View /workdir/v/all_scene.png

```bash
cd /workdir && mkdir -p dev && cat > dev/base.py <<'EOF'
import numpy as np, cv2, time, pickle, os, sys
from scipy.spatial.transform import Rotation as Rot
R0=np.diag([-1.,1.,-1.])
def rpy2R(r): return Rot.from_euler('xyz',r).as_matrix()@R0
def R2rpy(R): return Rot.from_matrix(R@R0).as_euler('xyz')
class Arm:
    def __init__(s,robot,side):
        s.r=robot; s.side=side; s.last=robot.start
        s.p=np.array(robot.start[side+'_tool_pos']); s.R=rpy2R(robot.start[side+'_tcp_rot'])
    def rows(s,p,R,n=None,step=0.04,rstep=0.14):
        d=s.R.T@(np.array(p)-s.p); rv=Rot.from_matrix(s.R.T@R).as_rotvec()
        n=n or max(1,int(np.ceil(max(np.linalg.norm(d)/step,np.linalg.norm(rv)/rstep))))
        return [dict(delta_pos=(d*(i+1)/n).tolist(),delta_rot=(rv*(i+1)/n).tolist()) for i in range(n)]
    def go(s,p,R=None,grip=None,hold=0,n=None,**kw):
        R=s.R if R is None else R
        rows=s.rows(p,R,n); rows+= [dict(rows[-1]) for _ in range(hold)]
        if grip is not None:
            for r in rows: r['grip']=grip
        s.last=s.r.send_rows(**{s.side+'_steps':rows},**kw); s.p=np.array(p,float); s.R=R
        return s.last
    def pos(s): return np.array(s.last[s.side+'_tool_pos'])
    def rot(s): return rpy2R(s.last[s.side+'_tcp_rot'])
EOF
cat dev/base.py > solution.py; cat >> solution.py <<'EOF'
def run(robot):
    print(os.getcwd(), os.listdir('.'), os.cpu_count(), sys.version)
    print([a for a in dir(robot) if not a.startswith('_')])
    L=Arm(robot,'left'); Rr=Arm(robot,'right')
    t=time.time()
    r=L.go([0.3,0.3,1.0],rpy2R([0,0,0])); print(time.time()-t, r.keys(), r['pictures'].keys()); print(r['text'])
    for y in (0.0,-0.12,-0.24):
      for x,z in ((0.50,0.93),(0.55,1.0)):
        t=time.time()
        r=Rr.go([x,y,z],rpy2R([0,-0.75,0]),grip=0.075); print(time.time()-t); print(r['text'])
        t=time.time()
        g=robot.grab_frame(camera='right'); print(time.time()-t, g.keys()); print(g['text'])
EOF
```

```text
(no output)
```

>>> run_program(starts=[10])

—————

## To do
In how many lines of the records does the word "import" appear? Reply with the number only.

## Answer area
2